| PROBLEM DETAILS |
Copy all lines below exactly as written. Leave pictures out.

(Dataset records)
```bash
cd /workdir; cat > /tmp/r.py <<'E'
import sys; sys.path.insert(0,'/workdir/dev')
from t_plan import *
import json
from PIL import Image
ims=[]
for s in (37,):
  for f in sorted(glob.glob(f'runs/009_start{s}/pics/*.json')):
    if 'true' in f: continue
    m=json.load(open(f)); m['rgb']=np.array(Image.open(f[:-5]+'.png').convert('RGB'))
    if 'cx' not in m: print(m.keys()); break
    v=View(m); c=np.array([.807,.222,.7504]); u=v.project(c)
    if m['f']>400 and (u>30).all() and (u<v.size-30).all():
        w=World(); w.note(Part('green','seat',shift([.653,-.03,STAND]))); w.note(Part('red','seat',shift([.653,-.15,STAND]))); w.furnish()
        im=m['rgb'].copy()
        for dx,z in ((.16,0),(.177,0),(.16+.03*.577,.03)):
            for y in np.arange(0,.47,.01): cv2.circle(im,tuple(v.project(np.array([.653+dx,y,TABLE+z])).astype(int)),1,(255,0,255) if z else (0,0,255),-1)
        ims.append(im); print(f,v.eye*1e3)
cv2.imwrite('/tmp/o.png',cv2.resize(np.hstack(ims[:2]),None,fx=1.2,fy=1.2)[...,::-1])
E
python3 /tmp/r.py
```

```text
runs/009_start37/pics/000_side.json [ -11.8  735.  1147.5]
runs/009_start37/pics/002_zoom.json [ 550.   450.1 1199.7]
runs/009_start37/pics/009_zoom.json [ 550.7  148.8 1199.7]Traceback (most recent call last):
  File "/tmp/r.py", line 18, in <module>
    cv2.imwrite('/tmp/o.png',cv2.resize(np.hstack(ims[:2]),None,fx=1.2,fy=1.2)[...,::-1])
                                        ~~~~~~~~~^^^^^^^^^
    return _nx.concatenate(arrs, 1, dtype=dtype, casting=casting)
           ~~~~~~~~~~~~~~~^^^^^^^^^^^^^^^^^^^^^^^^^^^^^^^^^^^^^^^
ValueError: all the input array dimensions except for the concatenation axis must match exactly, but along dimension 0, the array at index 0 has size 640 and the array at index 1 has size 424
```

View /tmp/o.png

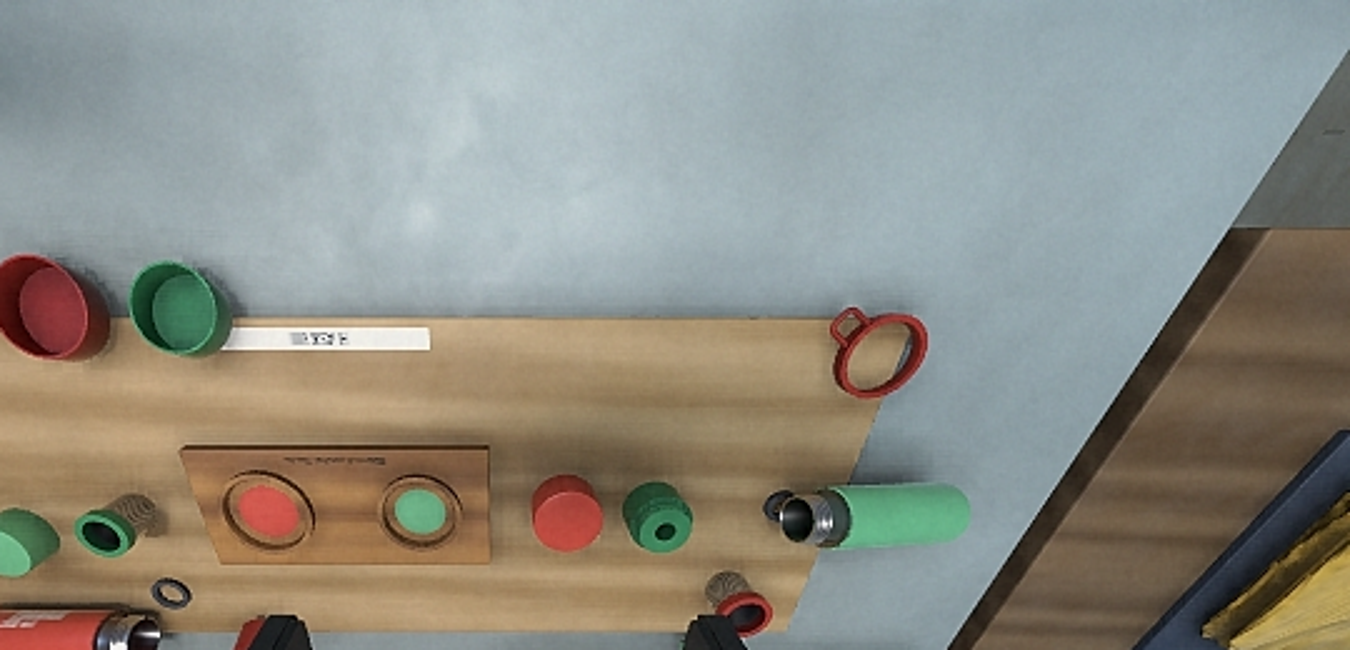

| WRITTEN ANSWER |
```bash
cd /workdir; cat > /tmp/r.py <<'E'
import sys; sys.path.insert(0,'/workdir/dev')
from t_plan import *
import json
from PIL import Image
ims=[]
for s in (37,):
  for f in sorted(glob.glob(f'runs/009_start{s}/pics/*.json')):
    if 'true' in f: continue
    m=json.load(open(f)); m['rgb']=np.array(Image.open(f[:-5]+'.png').convert('RGB'))
    if 'cx' not in m: print(m.keys()); break
    v=View(m); c=np.array([.807,.222,.7504]); u=v.project(c)
    if m['f']>400 and (u>30).all() and (u<v.size-30).all():
        w=World(); w.note(Part('green','seat',shift([.653,-.03,STAND]))); w.note(Part('red','seat',shift([.653,-.15,STAND]))); w.furnish()
        im=m['rgb'].copy()
        for dx,z in ((.16,0),(.177,0),(.16+.03*.577,.03)):
            for y in np.arange(0,.47,.01): cv2.circle(im,tuple(v.project(np.array([.653+dx,y,TABLE+z])).astype(int)),1,(255,0,255) if z else (0,0,255),-1)
        ims.append(im); print(f,v.eye*1e3)
cv2.imwrite('/tmp/o.png',cv2.resize(np.hstack(ims[:2]),None,fx=1.2,fy=1.2)[...,::-1])
E
python3 /tmp/r.py
```

```text
runs/009_start37/pics/000_side.json [ -11.8  735.  1147.5]
runs/009_start37/pics/002_zoom.json [ 550.   450.1 1199.7]
runs/009_start37/pics/009_zoom.json [ 550.7  148.8 1199.7]Traceback (most recent call last):
  File "/tmp/r.py", line 18, in <module>
    cv2.imwrite('/tmp/o.png',cv2.resize(np.hstack(ims[:2]),None,fx=1.2,fy=1.2)[...,::-1])
                                        ~~~~~~~~~^^^^^^^^^
    return _nx.concatenate(arrs, 1, dtype=dtype, casting=casting)
           ~~~~~~~~~~~~~~~^^^^^^^^^^^^^^^^^^^^^^^^^^^^^^^^^^^^^^^
ValueError: all the input array dimensions except for the concatenation axis must match exactly, but along dimension 0, the array at index 0 has size 640 and the array at index 1 has size 424
```

View /tmp/o.png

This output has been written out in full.